Buscó entre el gentío un vestido blanco de flores y una melena rubia, pero no encontró nada parecido, y los pasajeros que iban saliendo tras ellos los obligaban a avanzar, algunos sin ninguna consideración.
—¡Ay! —chilló Sara.
Un hombre que guiaba a un grupo de japoneses le golpeó el tobillo con un carro en el que llevaba equipaje suficiente como para vestir a todo Tokio durante décadas.
—Ay, esquiusmi —dijo el hombre, en un inglés tan musical como rústico.
—No pasa nada —dijo Sara, masajeando su tobillo.
—Híjole, pensé que era usted gringa. Como es tan alta y tan güera… [3]
—¿Perdón? —preguntó Sara, sin comprender ni una palabra.
—Nada, güerita. Con permiso —dijo el asesino de tobillos, casi cantando, y se alejó despreocupado con sus japoneses, que se movieron tras él con la misma coordinación que un banco de sardinas.

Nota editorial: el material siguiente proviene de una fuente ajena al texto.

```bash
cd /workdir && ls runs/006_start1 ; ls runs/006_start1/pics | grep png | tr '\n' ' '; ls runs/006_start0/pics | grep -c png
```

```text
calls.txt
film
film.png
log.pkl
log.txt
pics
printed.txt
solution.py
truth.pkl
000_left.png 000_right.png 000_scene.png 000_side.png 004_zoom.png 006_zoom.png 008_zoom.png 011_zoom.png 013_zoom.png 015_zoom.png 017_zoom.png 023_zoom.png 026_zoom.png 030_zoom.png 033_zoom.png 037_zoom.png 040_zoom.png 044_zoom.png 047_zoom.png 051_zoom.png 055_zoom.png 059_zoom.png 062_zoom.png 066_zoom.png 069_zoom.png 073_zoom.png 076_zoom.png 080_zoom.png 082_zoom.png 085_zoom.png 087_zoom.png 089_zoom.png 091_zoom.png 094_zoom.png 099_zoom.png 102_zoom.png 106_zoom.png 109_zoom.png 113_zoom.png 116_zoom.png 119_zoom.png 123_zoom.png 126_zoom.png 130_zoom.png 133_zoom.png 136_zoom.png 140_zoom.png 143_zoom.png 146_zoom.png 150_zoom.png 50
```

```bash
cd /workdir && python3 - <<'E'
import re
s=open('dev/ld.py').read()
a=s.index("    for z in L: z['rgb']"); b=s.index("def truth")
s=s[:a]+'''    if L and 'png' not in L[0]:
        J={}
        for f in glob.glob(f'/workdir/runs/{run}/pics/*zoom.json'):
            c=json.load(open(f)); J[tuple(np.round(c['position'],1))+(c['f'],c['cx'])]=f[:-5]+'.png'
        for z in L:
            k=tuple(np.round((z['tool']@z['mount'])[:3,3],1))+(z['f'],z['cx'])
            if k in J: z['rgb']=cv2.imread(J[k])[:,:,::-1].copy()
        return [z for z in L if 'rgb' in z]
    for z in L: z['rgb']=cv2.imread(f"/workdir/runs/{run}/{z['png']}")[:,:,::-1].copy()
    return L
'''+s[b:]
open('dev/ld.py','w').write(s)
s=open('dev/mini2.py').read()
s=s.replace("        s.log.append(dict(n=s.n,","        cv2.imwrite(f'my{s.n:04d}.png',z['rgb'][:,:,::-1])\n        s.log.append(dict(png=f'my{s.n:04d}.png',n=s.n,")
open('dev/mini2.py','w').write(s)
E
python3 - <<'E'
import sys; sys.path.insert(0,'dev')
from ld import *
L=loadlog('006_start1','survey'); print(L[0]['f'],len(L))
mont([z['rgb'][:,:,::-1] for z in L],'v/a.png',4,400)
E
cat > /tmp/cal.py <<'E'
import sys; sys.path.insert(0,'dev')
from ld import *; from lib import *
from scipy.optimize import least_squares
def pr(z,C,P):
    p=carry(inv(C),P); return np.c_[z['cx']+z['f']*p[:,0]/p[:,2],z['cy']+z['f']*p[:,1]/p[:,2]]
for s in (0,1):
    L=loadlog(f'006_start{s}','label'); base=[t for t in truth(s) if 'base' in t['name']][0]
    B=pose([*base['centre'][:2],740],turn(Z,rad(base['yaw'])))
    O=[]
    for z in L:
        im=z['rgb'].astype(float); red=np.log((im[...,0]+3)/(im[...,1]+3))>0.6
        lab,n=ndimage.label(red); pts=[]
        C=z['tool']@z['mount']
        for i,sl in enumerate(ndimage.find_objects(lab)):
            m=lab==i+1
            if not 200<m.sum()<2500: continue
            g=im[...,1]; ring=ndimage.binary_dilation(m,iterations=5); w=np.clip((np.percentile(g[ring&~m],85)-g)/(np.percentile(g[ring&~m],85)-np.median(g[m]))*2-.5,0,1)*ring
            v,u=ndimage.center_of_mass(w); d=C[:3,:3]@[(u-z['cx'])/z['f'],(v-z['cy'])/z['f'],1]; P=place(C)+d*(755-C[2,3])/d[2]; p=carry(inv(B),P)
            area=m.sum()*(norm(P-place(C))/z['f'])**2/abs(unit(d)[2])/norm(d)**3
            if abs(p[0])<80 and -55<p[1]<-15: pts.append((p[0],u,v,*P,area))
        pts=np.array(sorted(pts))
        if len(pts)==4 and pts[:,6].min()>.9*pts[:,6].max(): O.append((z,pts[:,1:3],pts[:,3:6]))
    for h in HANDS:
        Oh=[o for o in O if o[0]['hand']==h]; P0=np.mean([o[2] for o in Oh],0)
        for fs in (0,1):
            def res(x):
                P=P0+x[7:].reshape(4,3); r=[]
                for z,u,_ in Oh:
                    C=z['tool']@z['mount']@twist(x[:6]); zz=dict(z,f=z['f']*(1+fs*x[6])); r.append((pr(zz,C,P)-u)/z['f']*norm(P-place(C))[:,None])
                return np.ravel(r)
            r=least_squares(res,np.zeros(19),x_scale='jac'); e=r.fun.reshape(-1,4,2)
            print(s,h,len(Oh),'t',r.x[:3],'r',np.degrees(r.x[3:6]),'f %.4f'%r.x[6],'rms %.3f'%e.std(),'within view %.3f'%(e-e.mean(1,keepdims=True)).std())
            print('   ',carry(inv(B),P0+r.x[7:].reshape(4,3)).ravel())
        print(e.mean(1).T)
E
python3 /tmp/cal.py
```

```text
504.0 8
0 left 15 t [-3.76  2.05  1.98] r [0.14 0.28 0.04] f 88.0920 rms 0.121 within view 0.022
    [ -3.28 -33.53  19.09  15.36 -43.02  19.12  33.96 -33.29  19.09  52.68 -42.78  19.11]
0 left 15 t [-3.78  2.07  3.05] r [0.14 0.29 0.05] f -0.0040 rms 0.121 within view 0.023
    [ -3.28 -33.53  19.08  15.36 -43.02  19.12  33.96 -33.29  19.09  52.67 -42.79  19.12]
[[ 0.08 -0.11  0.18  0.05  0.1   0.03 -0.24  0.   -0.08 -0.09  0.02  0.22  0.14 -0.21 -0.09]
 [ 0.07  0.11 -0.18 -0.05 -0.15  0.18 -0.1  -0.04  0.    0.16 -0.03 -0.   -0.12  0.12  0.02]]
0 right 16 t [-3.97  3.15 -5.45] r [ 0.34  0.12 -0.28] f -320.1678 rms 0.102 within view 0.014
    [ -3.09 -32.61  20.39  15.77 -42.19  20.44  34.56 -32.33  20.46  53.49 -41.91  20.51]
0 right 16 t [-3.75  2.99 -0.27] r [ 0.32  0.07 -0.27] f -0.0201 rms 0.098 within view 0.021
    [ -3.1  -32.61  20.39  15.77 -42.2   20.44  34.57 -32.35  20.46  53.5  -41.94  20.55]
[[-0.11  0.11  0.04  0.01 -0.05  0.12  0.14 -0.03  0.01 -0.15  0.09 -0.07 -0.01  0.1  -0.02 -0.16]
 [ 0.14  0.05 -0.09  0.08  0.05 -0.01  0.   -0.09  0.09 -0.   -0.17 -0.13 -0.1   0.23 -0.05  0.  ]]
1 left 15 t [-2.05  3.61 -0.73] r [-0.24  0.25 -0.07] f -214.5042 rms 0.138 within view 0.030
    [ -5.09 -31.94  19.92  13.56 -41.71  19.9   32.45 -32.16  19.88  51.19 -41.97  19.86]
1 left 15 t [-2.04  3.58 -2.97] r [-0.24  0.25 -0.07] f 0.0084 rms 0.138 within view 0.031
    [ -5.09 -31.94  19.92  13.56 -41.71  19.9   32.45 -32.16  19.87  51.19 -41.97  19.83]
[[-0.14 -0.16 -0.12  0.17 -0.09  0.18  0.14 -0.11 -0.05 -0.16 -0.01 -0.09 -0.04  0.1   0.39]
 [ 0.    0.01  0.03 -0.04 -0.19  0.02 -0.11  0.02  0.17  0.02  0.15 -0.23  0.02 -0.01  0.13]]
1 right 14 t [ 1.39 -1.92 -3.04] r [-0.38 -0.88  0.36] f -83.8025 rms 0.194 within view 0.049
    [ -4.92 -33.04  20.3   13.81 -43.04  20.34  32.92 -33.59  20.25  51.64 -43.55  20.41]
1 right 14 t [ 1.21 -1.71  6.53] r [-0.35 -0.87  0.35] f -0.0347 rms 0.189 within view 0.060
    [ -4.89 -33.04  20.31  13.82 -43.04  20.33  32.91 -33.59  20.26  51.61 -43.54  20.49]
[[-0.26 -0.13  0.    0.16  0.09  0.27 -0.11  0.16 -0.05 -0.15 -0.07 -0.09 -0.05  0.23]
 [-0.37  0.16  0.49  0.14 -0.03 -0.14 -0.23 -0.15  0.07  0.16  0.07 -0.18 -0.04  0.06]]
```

Sara levantó la tela de su vaquero para ver su tobillo. Tenía la piel arañada y empezaba a sangrar. Juan se acercó a ella, le puso la mano en la cintura y le preguntó con ternura:
—¿Estás bien?
Puede que fueran los nervios, el cansancio o el calor. La cuestión es que Sara se incorporó y se giró hacia Juan con el firme propósito de abrazarlo y decirle que sí, que estaba bien, y que siempre lo estaría mientras siguieran juntos. Pero no lo hizo. Una imagen insólita, increíble, casi grosera, llamó su atención antes siquiera de que pudiera establecer contacto visual con su marido. Una imagen que provocó que Sara no dudara en soltar la silla de Loreto ni en apartar a Juan de un empujón para dar unos pasos adelante y observarla con suma atención.
A tan solo unos metros, en un rincón apartado, una hermosa mujer trataba de esconder su impaciencia tras unas oscuras gafas de sol. Era una mujer bellísima y sofisticada, de esas que llaman la atención con su sola presencia pero que, además, cargan su outfit de exclusividad. Llevaba su melena rubia recogida en una original trenza de raíz que desvelaba un cuello esbelto y una piel sedosa, ligeramente bronceada. Su vestido, negro y sin mangas, tenía un corte tan exquisito que habría hecho parecer una princesa incluso a Jason Momoa. Se ceñía a su cuerpo con elegancia y llegaba hasta la altura justa para descubrir unas rodillas firmes y unas piernas de escándalo, en parte gracias a unos finísimos zapatos de tacón que hacían juego con un bolsito que la mujer llevaba en el brazo con el estilo de una diosa.
—No puede ser —murmuró Sara, plantada entre la multitud como una fría estatua.
Y, como si hubiera distinguido una voz familiar entre el guirigay que reinaba en el aeropuerto, la mujer elegante se giró hacia ella, deslizó sus gafas hasta la punta de su nariz con un movimiento más que estudiado y, durante un breve instante, sonrió.